Operation JUBILEE and the Transformation of Air Support for Combined Operations: The Case of Command and Control and Aerial Bombardment

[Cross posted from Birmingham “On War”]

Operation JUBILEE, the raid on Dieppe on 19 August 1942, has remained an area of intensive and divisive debate amongst historians. Debate remains over questions relating to the reasons for the operation, authorisation for the raid, and the argument over lessons learnt. One area of the operation that has received scant attention from historians is the question about the performance of the RAF during the operation. What attention has been paid to the role of air power has concentrated on the issue of the lack of air bombardment in support of the raid. Brain Loring Villa has remarked that ‘There was a degree of callousness in Portal’s allowing a largely Canadian force to go in without the bomber support they needed.’ However, this concentration on the issue of bombardment ignores the state of Combined Operations doctrine in the early years of the Second World War, which stressed the importance of ‘Control of the Air’.
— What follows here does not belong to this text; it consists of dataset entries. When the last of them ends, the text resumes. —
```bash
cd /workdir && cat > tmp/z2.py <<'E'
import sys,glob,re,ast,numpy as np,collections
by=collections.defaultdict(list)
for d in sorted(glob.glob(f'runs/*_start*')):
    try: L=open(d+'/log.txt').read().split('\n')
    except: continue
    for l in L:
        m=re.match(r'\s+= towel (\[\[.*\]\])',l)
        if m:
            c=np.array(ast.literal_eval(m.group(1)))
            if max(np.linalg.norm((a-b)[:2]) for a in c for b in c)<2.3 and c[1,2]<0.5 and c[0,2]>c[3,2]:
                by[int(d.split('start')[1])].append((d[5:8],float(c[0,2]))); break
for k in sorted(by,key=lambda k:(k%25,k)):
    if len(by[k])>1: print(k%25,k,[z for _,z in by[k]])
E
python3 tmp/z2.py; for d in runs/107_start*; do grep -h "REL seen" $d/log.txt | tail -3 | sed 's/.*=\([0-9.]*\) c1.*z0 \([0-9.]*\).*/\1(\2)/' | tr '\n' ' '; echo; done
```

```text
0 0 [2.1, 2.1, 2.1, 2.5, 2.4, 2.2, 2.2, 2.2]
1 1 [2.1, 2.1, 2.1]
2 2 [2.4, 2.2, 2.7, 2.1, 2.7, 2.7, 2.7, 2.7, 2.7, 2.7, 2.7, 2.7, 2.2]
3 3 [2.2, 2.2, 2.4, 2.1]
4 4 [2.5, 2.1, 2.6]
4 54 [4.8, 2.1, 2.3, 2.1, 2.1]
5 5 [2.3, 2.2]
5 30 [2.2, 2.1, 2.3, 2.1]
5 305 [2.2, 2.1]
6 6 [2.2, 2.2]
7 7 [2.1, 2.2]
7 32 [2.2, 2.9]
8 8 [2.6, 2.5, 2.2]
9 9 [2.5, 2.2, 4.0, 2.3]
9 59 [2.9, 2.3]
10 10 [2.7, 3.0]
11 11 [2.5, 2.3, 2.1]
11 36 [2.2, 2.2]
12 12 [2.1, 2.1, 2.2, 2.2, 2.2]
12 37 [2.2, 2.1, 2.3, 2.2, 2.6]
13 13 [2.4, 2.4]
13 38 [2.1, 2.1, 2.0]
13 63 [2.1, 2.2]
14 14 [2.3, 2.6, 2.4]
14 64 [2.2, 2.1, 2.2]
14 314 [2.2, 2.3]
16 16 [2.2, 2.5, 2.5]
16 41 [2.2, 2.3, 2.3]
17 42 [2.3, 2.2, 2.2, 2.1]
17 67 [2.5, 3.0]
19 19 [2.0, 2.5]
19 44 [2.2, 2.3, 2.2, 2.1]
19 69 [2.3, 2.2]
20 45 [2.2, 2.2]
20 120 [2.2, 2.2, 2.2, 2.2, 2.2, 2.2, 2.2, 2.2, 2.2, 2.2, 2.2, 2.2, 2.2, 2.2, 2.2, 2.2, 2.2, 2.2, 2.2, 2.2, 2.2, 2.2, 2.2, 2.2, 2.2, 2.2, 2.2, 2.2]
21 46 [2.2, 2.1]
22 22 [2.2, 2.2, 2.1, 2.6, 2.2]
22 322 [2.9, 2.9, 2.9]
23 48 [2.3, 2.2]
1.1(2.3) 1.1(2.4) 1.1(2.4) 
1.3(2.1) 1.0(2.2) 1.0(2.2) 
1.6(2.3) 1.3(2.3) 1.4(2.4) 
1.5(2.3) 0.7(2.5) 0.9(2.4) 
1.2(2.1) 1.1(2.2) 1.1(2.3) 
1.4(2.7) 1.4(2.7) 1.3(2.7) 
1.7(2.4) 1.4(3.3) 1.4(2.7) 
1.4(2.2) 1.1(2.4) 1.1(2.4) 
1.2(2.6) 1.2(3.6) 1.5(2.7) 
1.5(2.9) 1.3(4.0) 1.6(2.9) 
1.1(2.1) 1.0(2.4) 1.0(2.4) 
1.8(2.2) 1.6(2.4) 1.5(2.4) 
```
In addition, Operation JUBILEE has been criticised for Earl Mountbatten of Burma‘s claim over the ‘Lessons Learnt’ from the raid and the impact this had on Operation OVERLORD. However, a careful examination of sources illustrates that the raid did have an impact on future operation, albeit not in the direct way that Mountbatten suggested. Therefore, this chapter examines the ‘Lessons Learnt’ thesis with reference to the transformation of air support for Combined Operations. It contends that JUBILEE formed an important catalyst to changing thoughts over the use of air power in Combined Operations. It will do this by examining the development of Command and Control systems and the use of aerial bombardment. It will illustrate that Dieppe formed an important element of the experience gained in 1942/43. This chapter argues that while there may not be a direct link to Operation OVERLORD in 1944 operations at Dieppe had an impact during 1943 and needs to be considered as one line of development in parallel with those from other theatres of war.

By Ross Mahoney, PhD Candidate, Centre for War Studies, University of Birmingham

(This is an abstract from our forthcoming book on transformation and innovation in the British Military)

Transformation and Innovation in the British Military from 1642 to 1945

I have been working on this event with a couple of fellow PhD student for the past few months. We are now in a position to start advertising it. As you can see there are a f ew air power related papers being delivered on the day…Keep an eye on the blog for similar events. The main web page for the event is here.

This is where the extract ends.